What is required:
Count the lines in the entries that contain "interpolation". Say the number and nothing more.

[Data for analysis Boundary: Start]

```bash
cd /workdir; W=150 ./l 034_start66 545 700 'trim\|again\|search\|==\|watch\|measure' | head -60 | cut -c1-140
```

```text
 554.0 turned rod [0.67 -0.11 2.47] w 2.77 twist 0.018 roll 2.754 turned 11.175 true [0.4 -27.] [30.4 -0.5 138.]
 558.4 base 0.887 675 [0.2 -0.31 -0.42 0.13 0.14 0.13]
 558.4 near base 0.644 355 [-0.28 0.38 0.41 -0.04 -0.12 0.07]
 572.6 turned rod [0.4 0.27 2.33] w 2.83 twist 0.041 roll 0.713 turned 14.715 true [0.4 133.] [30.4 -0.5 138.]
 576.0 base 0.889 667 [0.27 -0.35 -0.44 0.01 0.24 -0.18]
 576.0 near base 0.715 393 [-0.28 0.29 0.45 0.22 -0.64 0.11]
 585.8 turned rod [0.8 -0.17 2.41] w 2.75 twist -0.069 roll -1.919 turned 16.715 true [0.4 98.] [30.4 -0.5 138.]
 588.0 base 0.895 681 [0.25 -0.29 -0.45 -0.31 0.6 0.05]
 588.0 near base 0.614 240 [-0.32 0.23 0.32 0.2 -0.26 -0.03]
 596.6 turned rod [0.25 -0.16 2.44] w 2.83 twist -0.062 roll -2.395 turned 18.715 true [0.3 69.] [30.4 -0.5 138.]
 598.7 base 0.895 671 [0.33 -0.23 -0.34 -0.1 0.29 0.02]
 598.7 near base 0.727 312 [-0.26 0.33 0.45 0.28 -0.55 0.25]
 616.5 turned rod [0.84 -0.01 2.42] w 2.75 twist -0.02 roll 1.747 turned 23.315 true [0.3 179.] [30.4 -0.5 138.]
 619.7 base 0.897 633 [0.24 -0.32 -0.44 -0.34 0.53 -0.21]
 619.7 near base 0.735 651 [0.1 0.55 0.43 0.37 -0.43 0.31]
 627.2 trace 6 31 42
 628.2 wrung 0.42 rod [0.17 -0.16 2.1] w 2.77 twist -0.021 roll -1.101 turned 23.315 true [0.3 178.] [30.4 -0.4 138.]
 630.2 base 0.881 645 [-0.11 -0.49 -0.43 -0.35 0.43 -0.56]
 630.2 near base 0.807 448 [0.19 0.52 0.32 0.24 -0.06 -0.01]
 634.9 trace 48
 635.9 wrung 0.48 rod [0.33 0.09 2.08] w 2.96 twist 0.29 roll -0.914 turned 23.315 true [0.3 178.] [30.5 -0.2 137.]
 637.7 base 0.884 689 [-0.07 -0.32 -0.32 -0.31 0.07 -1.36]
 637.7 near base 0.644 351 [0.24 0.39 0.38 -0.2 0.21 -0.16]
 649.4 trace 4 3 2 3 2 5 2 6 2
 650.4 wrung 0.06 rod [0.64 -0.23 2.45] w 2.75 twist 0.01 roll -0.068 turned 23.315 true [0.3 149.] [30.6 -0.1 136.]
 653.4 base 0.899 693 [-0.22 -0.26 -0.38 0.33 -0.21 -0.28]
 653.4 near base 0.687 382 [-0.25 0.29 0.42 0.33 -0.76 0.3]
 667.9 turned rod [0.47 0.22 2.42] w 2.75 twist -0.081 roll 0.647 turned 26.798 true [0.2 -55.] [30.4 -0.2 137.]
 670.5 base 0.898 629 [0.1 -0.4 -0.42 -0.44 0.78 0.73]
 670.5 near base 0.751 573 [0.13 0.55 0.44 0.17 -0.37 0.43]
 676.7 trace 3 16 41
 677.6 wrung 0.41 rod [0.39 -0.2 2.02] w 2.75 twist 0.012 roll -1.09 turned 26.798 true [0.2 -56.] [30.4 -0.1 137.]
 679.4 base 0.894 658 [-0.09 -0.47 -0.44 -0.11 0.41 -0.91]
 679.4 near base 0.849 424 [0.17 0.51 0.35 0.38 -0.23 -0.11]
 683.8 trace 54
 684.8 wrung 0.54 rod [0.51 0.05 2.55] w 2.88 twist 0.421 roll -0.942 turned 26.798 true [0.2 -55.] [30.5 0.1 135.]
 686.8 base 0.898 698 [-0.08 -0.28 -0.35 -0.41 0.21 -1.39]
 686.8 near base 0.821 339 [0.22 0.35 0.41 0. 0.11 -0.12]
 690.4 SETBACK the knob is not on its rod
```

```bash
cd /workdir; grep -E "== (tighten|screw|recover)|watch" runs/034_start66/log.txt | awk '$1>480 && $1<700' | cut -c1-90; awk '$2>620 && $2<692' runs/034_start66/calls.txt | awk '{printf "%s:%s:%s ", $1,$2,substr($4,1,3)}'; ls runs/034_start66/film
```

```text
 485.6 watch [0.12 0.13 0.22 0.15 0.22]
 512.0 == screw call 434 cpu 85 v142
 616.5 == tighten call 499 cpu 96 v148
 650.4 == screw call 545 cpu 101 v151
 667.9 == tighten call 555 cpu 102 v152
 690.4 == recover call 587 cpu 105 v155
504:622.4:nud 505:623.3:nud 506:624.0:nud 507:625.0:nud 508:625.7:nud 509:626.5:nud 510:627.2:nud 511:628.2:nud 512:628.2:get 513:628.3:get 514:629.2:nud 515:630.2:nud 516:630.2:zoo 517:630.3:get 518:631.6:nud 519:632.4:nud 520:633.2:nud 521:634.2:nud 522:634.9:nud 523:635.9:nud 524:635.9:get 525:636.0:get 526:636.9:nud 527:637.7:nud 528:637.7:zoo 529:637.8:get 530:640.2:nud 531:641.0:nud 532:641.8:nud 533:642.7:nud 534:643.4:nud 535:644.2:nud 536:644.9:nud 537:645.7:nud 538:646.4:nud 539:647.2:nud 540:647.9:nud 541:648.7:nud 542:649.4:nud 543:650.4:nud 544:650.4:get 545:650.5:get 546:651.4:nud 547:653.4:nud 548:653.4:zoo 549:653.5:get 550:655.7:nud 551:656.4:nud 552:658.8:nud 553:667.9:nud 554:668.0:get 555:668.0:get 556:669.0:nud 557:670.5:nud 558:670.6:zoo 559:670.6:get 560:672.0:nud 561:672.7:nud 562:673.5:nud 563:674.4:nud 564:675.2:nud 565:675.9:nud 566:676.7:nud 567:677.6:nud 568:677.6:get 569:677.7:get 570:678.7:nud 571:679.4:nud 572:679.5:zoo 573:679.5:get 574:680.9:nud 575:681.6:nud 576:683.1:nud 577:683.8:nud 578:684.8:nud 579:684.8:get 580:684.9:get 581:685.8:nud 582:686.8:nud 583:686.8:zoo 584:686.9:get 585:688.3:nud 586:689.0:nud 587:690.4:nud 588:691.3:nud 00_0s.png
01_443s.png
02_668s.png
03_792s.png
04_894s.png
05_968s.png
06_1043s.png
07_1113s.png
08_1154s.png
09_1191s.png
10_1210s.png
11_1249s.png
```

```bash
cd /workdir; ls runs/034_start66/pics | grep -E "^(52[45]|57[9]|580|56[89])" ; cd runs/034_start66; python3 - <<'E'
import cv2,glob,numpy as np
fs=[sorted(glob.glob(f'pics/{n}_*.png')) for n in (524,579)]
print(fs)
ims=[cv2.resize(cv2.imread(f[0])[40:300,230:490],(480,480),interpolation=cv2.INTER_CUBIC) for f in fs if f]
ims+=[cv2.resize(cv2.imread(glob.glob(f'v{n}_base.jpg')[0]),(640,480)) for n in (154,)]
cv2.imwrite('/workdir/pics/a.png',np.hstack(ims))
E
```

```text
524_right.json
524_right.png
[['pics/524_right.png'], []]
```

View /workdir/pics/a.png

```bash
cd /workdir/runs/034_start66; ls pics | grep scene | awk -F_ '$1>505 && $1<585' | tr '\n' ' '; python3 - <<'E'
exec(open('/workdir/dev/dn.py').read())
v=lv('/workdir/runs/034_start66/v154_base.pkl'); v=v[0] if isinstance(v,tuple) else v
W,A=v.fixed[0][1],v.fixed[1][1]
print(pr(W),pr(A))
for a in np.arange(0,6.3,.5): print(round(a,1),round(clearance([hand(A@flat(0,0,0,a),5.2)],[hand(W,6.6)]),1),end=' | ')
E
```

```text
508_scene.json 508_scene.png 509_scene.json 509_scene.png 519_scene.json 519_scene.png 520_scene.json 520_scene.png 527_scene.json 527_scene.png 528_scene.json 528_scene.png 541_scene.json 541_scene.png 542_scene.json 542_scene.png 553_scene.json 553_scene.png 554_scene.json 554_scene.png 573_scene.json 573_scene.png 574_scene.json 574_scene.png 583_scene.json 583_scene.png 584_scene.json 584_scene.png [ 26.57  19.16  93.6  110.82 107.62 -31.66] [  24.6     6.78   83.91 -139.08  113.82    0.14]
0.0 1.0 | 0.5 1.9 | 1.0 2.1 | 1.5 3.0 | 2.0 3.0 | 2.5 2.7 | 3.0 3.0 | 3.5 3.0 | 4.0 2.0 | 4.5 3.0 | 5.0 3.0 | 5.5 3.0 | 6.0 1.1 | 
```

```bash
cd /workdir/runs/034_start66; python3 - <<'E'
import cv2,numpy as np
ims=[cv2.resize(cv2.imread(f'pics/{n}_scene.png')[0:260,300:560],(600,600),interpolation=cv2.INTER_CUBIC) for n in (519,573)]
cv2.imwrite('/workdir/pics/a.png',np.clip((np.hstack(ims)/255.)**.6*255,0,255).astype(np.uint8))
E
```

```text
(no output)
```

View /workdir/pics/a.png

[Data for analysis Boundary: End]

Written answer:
2